高速インターネット回線の配備を進め企業を誘致し、移住者の増加で全国的に注目されている地域です。友人の会社も神山町にサテライトオフィスを構えています。

インターネットを高速化して企業を誘致するだけなら全国どこでも出来そう・・・と思いますよね。

でも、神山町の考え方はとても戦略的なのです。

まず、雇用がなく、働く場所がないことが過疎化の原因として、その課題を解決する為に人を循環させて産業を創出する戦略をとりました。

人を循環させる為に、企業を誘致し、町の将来に必要だと思う仕事を持った人材をスカウトして移住したもらったのです。インターネットインフラは都市部から地方への人の流れをつくる手段にすぎないのです。

また、神山塾という職業訓練の場を作り、地元の若者が誘致した企業で働けるよう後押ししています。

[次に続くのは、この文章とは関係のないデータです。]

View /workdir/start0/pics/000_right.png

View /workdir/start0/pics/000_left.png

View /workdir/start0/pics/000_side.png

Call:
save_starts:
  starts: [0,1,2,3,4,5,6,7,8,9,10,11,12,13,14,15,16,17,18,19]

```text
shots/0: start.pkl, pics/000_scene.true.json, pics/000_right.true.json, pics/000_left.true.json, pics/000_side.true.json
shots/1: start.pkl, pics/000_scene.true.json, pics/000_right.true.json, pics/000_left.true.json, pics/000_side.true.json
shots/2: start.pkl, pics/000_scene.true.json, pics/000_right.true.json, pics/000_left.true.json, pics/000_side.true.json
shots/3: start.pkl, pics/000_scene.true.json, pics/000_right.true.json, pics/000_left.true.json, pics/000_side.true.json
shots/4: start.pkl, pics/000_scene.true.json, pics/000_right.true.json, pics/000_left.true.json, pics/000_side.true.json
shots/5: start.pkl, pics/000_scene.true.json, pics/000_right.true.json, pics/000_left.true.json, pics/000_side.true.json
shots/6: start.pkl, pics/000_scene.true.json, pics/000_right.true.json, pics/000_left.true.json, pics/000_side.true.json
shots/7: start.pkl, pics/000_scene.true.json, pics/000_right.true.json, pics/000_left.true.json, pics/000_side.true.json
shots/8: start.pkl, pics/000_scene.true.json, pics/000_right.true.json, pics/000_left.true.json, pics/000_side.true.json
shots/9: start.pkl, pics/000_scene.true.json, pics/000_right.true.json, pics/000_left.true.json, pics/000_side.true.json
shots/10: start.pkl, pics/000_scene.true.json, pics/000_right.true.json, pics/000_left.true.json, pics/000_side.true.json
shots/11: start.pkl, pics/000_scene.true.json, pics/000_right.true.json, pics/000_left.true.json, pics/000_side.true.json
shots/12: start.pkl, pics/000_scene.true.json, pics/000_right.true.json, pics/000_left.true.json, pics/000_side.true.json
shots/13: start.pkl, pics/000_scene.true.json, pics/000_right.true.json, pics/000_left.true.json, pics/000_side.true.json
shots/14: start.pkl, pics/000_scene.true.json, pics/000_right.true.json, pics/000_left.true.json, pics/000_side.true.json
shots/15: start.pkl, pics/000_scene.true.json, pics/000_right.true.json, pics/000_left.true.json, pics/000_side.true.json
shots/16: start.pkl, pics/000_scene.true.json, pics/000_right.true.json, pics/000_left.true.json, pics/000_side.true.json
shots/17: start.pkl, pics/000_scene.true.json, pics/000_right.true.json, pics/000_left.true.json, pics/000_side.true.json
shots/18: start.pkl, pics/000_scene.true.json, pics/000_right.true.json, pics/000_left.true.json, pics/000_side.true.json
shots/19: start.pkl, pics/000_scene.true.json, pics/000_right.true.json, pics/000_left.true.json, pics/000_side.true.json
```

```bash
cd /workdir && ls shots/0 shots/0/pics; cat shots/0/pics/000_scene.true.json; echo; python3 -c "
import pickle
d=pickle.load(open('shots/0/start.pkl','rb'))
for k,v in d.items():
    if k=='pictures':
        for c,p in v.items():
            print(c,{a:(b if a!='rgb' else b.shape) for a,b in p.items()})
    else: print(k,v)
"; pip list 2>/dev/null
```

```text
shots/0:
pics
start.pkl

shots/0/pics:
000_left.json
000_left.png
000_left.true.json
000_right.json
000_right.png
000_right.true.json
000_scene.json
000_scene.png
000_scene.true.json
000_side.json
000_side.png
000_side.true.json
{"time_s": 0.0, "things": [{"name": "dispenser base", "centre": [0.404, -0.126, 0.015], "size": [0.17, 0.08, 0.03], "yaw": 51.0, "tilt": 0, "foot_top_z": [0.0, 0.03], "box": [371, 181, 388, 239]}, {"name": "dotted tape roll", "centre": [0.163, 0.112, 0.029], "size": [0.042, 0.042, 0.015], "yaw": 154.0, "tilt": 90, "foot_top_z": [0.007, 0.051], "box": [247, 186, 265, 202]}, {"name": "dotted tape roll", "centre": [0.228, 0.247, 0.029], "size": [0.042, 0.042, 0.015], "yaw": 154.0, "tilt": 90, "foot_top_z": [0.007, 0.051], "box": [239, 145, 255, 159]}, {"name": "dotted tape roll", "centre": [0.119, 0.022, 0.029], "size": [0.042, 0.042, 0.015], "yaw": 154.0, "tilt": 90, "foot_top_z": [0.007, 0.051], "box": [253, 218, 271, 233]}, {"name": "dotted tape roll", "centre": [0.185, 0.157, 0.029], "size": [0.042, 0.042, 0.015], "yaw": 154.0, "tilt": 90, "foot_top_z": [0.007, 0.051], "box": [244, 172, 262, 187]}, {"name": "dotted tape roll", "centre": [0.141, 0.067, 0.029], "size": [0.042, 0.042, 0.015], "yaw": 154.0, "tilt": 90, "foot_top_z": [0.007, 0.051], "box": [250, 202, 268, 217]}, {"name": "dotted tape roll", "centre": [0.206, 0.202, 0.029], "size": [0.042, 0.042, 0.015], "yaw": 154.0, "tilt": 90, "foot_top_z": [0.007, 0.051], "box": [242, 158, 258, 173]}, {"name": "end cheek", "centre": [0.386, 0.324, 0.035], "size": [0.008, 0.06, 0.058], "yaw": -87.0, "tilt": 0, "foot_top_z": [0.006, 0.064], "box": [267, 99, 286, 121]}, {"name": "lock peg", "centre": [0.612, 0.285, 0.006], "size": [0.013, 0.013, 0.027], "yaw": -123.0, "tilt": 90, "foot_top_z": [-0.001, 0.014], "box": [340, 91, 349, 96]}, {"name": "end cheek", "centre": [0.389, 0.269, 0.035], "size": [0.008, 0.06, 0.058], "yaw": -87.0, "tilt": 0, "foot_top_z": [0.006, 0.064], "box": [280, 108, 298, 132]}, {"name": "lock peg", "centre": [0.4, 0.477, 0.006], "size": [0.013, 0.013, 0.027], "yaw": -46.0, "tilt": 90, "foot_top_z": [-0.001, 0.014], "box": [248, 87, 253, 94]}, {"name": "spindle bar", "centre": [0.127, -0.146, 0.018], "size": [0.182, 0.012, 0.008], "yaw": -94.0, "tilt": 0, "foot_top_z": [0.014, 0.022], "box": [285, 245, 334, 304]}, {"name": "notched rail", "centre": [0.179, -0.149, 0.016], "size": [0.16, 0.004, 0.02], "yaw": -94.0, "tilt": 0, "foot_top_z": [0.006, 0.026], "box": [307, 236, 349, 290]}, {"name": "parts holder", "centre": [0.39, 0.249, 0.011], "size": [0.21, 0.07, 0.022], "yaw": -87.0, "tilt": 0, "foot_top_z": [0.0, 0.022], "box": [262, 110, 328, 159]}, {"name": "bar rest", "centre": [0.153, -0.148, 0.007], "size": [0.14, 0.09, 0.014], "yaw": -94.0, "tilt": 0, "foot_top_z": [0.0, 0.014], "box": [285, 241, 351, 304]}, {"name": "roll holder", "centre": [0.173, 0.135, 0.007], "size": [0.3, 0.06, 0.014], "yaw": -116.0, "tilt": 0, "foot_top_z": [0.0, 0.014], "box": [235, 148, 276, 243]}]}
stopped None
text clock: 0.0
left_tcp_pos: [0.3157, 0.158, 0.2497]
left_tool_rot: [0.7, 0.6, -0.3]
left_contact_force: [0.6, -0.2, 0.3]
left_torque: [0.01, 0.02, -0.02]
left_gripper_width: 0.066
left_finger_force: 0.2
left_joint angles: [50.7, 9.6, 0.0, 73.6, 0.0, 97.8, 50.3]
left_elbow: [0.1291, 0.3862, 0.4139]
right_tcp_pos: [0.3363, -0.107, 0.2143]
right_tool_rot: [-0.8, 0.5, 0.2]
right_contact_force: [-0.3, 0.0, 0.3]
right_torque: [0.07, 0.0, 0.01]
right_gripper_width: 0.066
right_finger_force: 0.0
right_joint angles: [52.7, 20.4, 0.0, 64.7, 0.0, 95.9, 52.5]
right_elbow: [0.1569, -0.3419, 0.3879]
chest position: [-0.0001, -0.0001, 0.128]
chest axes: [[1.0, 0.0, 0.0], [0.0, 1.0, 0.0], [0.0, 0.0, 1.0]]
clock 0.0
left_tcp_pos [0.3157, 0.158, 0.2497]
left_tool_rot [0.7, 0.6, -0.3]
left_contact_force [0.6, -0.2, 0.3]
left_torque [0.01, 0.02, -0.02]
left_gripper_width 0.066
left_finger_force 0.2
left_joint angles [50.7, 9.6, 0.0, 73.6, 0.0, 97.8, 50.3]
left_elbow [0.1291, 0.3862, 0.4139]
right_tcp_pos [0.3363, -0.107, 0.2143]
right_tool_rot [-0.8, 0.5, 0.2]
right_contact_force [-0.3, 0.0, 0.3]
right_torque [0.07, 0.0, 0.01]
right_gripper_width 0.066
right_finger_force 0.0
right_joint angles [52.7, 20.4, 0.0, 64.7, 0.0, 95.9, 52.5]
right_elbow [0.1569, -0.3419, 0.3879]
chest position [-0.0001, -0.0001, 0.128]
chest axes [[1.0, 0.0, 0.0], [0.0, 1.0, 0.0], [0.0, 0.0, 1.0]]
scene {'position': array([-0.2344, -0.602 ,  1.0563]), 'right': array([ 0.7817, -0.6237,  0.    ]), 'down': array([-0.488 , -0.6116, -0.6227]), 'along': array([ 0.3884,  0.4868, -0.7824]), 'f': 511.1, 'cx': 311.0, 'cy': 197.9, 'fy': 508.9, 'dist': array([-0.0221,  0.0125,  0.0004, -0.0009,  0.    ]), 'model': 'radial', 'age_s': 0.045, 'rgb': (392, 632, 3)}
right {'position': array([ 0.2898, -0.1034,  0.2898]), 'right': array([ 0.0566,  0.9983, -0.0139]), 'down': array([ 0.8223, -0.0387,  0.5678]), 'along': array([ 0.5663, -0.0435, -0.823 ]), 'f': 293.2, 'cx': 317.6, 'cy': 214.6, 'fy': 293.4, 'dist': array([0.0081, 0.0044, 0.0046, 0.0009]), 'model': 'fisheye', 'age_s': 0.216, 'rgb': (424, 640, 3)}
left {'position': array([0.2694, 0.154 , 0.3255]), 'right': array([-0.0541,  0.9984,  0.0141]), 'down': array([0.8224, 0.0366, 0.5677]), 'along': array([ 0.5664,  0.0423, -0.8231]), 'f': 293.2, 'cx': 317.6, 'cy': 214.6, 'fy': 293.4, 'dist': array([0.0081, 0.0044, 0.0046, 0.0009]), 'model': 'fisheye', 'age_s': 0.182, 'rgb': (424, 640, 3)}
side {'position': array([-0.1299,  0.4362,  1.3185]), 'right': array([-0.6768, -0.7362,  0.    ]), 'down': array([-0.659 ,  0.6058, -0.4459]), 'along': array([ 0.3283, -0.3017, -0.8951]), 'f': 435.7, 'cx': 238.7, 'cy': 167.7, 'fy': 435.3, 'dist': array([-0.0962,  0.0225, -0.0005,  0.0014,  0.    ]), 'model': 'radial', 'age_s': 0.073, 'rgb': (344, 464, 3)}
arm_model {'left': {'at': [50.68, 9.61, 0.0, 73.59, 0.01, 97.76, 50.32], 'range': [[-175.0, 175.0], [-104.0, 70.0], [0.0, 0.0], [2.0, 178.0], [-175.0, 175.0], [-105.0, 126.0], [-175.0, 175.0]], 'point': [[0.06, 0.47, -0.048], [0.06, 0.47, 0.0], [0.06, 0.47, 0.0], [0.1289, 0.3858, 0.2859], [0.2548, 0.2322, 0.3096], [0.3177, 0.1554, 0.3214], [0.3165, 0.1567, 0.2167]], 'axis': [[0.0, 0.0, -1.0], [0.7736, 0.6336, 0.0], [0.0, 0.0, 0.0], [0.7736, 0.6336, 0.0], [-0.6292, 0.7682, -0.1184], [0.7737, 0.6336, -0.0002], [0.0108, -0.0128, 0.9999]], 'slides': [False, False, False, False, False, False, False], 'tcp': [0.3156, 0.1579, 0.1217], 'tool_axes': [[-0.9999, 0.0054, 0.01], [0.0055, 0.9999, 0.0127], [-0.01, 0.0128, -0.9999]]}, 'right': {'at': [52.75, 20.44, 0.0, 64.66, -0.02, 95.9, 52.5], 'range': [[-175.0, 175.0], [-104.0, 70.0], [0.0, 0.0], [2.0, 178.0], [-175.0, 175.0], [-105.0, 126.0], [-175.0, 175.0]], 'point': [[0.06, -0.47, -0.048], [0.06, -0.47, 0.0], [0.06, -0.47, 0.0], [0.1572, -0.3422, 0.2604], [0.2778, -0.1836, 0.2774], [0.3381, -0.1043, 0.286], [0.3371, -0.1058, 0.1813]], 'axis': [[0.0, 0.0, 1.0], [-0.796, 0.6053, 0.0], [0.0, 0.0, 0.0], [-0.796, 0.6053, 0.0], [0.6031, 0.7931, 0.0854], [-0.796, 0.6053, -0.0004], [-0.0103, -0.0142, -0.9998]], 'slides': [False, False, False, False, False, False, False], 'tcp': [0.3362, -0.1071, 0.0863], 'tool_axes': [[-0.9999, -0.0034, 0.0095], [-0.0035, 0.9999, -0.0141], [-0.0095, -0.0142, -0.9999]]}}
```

産業が創出されると、新たな産業が生まれます。移住者が増え、それが更に移住者を呼び、人が循環し産業が産業を生みます。

このような循環により最終的には元々地元に住んでいる人が多く従事している農業の活性化を図ろうとしています。

農林業だけで自立するのは困難と考え、バランスのとれた産業形態を目指したのは戦略です。

今や移住希望者が増え、空家の数が少なくなってきたほどとか。
全国でも珍しい地方創生の成功の影には戦略があったからです。